Dominican Republic ‘partially restricts’ freedom of the press
Washington.- Costa Rica and Uruguay are still the only two Latin American countries with a free press in 2013, according to the annual report on the freedom of expression by Freedom House.
The freedom of the press organization based in Washington kept Cuba, Ecuador, Honduras, Mexico and Venezuela among the nations without a free press.
Paraguay, which joined that category last year, this time is in the group of 12 Lat-Am countries that partially restrict freedom of the press with "reduced political influence" over Sate-run media. Argentina, Bolivia, Brazil, Colombia, Chile, El Salvador, Guatemala, Panama, Peru, Nicaragua and Dominican Republic round out the group.

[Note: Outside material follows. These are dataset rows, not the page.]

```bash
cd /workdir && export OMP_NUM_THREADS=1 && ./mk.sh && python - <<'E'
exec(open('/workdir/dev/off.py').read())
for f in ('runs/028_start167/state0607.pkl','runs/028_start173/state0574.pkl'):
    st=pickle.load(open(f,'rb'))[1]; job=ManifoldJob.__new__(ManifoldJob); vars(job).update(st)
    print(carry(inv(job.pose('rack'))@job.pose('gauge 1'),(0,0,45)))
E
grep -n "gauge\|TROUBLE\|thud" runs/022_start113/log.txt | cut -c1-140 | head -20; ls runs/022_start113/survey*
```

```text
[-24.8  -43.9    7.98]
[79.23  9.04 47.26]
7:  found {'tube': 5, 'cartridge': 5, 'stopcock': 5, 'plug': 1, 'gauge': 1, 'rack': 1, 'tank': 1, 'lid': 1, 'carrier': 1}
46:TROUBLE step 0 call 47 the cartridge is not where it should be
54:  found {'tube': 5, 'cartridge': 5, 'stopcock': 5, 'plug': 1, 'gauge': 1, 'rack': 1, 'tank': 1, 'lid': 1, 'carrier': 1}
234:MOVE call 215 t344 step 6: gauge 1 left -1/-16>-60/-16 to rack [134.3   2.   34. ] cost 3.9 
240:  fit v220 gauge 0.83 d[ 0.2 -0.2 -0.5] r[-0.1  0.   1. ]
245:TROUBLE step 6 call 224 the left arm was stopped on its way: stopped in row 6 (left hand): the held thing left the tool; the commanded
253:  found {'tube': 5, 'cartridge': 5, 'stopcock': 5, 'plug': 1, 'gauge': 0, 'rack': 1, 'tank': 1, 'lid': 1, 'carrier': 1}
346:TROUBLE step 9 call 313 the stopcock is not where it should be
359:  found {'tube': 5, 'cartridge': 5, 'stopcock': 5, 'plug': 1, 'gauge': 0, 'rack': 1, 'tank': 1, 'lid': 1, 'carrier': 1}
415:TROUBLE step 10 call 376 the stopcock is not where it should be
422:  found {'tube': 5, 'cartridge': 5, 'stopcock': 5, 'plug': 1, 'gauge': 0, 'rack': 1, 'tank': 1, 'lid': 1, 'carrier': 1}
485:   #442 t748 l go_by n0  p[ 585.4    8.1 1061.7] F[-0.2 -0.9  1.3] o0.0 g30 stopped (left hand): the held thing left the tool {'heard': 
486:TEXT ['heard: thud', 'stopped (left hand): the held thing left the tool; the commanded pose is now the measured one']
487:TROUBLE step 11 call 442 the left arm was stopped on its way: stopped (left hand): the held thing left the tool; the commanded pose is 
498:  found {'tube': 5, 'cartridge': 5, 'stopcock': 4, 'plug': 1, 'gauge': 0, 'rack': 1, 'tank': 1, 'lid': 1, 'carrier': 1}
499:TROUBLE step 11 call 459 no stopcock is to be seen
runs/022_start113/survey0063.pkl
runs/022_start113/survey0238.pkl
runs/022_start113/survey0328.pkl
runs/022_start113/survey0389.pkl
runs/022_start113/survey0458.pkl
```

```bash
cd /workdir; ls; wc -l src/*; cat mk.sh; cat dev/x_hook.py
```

The document notes that Venezuela worsened its ranking compared with the previous year due in part to private companies linked to Nicolas Maduro’s administration having acquired media, such as TV network Globovisión.
It said Ecuador also faltered following approval of a law on communications that "created powerful regulatory entities with questionable independence."
The report said conditions in Honduras or Mexico haven’t improved on the "high levels of violence and intimidation" against the media.
Freedom House kept the U.S. among the countries with a free press, but lowered its rating on doubts about journalists’ ability to protect sources, arising with the illegal phone-tapping at The Associated Press and the revelations by former CIA analyst Edward Snowden on Washington’s hacking into the Web and telecom providers.